A Study of Autoregressive Decoders for Multi-Tasking in Computer Vision
This provides insights into multi-task learning trade-offs for computer vision researchers, but it is incremental as it builds on existing autoregressive decoder systems.
The study investigated the design decisions and trade-offs of using autoregressive decoders for multi-tasking in computer vision, finding that a small decoder on a frozen pretrained encoder (LiT-decoder) works surprisingly well across tasks like classification and captioning.

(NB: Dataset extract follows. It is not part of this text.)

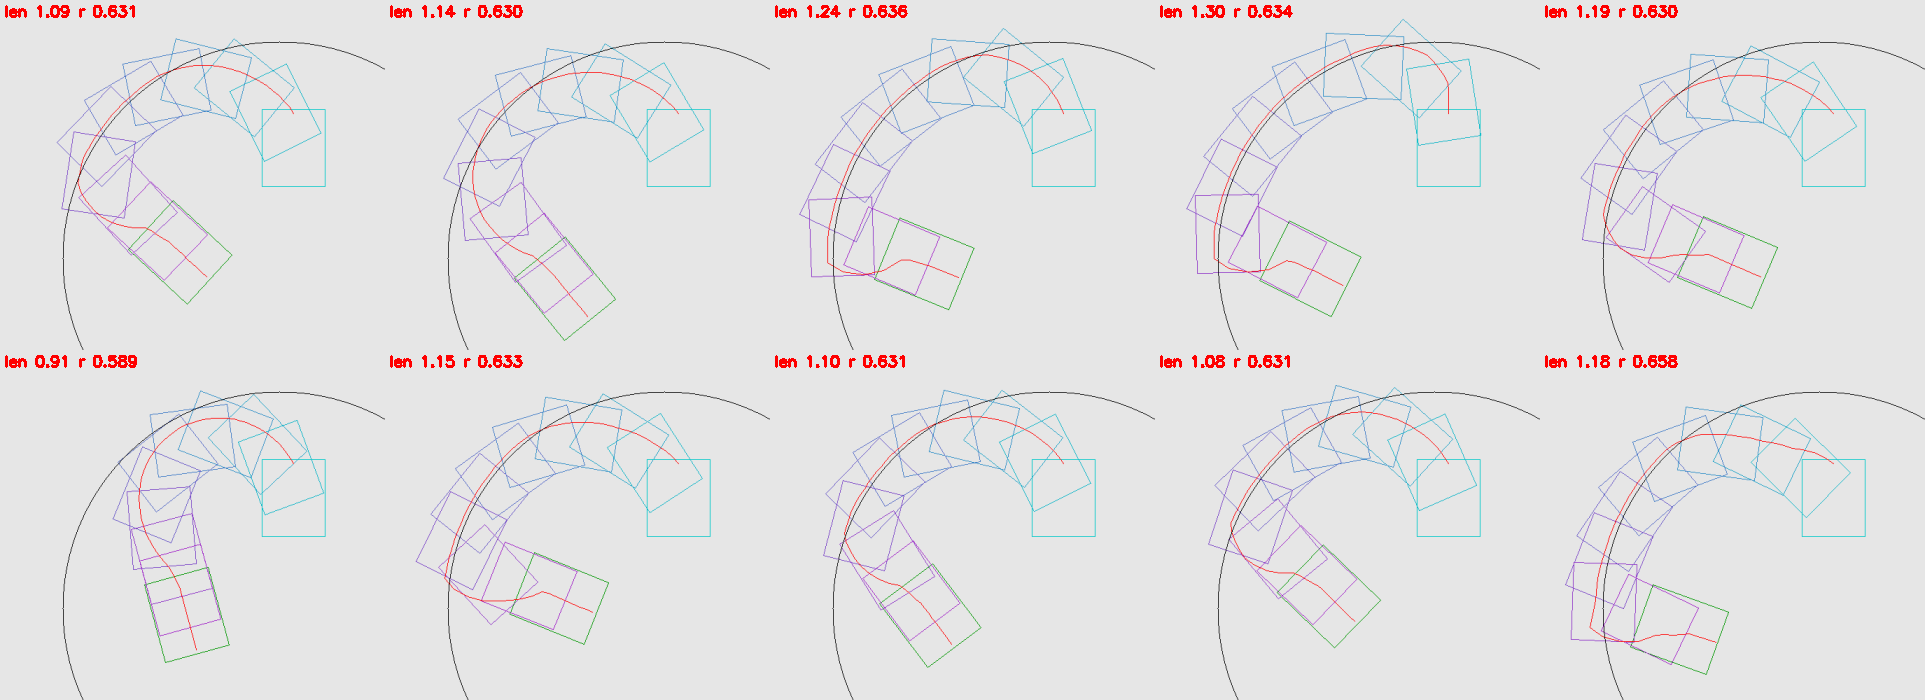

There has been a recent explosion of computer vision models which perform many tasks and are composed of an image encoder (usually a ViT) and an autoregressive decoder (usually a Transformer). However, most of this work simply presents one system and its results, leaving many questions regarding design decisions and trade-offs of such systems unanswered. In this work, we aim to provide such answers. We take a close look at autoregressive decoders for multi-task learning in multimodal computer vision, including classification, captioning, visual question answering, and optical character recognition. Through extensive systematic experiments, we study the effects of task and data mixture, training and regularization hyperparameters, conditioning type and specificity, modality combination, and more. Importantly, we compare these to well-tuned single-task baselines to highlight the cost incurred by multi-tasking. A key finding is that a small decoder learned on top of a frozen pretrained encoder works surprisingly well. We call this setup locked-image tuning with decoder (LiT-decoder). It can be seen as teaching a decoder to interact with a pretrained vision model via natural language.